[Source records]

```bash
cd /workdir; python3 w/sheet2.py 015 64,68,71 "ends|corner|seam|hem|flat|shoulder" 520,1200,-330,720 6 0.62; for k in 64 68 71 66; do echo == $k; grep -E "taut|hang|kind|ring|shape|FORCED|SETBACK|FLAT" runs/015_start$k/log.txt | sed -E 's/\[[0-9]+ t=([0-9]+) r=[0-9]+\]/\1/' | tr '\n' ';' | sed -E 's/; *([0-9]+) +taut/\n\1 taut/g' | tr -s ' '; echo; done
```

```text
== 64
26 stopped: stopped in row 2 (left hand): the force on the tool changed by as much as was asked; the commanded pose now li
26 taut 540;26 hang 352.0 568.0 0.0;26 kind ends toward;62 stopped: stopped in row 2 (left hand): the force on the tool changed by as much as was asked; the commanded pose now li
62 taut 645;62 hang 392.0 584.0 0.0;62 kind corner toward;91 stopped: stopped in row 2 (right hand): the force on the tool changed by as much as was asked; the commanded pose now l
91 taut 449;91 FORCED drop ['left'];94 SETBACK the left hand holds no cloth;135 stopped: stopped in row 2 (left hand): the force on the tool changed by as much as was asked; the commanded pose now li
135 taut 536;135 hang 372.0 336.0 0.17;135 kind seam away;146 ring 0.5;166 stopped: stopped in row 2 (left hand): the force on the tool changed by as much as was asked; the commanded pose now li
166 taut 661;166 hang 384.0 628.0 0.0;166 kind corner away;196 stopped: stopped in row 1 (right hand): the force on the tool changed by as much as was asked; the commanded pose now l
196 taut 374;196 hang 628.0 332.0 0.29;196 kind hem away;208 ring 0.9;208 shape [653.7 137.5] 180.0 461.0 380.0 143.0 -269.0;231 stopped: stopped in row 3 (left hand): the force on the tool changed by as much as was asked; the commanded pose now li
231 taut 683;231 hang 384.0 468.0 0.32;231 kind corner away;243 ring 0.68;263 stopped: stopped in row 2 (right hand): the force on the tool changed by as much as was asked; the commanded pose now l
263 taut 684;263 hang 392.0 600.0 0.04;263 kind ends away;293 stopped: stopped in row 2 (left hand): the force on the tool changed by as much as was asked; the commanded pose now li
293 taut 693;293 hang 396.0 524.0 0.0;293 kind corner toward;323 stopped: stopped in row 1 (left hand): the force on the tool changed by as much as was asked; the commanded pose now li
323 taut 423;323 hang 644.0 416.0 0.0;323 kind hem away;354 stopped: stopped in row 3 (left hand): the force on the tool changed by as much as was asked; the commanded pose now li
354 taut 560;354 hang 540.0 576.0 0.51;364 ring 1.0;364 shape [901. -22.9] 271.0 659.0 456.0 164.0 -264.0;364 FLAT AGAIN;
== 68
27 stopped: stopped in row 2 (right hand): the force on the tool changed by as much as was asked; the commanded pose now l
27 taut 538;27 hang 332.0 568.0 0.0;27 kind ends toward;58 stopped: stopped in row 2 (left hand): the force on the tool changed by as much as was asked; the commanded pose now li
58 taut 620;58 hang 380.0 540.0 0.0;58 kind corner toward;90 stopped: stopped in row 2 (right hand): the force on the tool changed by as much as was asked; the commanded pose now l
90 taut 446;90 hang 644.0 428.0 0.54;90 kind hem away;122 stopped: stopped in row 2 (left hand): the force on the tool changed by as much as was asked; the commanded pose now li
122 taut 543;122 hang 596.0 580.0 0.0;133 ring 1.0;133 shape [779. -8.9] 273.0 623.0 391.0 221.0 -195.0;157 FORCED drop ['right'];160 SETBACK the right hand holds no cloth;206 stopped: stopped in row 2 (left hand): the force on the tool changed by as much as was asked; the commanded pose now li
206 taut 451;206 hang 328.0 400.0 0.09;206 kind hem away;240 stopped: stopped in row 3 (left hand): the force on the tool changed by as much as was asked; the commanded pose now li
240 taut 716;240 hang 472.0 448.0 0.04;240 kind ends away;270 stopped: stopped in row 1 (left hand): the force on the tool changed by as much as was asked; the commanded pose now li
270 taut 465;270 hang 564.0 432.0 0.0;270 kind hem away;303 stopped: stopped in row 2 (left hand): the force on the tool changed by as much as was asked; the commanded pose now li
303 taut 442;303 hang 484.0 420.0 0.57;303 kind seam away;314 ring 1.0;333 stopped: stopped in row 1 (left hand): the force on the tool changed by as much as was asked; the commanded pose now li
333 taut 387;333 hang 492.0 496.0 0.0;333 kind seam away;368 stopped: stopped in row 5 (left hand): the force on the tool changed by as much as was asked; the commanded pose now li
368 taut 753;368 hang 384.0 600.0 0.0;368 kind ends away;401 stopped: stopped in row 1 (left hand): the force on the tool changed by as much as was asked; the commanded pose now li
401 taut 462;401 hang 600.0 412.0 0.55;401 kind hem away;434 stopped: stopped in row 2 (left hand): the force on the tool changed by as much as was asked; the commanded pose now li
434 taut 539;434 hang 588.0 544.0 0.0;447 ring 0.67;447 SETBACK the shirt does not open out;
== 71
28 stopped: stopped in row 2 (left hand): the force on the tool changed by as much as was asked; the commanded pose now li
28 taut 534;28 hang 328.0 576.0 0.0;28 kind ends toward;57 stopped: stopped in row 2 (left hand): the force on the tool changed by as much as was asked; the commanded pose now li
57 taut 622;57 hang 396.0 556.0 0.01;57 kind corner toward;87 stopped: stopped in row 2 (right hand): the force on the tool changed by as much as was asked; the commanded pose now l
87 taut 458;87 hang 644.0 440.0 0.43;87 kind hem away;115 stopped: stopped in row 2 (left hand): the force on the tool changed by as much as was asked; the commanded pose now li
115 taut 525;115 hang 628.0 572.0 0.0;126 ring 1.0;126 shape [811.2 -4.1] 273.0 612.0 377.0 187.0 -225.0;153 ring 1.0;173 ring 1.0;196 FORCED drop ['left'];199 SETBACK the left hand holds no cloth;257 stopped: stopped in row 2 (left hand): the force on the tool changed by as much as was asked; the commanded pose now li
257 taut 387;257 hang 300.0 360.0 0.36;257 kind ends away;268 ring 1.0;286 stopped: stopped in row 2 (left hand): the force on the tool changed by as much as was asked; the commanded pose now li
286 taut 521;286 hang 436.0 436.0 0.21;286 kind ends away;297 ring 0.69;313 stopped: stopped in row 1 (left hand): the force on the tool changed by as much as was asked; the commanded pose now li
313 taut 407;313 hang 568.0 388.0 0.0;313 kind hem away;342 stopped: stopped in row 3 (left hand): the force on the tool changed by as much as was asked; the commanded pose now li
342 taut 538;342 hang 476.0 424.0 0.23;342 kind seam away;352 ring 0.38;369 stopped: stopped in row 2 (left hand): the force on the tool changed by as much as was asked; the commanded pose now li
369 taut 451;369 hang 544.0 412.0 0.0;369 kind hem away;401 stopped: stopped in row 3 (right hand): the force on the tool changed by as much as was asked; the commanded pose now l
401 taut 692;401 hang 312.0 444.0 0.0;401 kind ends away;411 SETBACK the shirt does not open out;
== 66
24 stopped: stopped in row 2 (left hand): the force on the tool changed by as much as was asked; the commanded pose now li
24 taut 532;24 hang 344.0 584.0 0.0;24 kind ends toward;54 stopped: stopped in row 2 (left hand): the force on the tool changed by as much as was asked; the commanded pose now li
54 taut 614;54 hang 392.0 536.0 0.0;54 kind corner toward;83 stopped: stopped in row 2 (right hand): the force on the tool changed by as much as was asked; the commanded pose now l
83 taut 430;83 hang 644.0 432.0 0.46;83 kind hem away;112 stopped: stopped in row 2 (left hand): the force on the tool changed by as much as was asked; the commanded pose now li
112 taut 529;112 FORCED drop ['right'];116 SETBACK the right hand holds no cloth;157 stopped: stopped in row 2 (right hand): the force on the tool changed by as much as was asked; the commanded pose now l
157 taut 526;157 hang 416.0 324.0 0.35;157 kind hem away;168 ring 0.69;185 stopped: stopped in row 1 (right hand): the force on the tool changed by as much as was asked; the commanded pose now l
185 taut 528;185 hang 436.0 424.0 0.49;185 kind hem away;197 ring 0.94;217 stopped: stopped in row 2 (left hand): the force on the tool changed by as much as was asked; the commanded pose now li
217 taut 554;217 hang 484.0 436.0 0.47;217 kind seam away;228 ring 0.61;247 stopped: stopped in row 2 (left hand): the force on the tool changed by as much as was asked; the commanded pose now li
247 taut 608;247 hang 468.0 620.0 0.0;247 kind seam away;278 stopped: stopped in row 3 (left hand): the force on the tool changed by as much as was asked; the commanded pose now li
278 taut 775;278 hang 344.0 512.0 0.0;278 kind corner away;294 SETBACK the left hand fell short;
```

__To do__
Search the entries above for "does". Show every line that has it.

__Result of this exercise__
434 taut 539;434 hang 588.0 544.0 0.0;447 ring 0.67;447 SETBACK the shirt does not open out;
401 taut 692;401 hang 312.0 444.0 0.0;401 kind ends away;411 SETBACK the shirt does not open out;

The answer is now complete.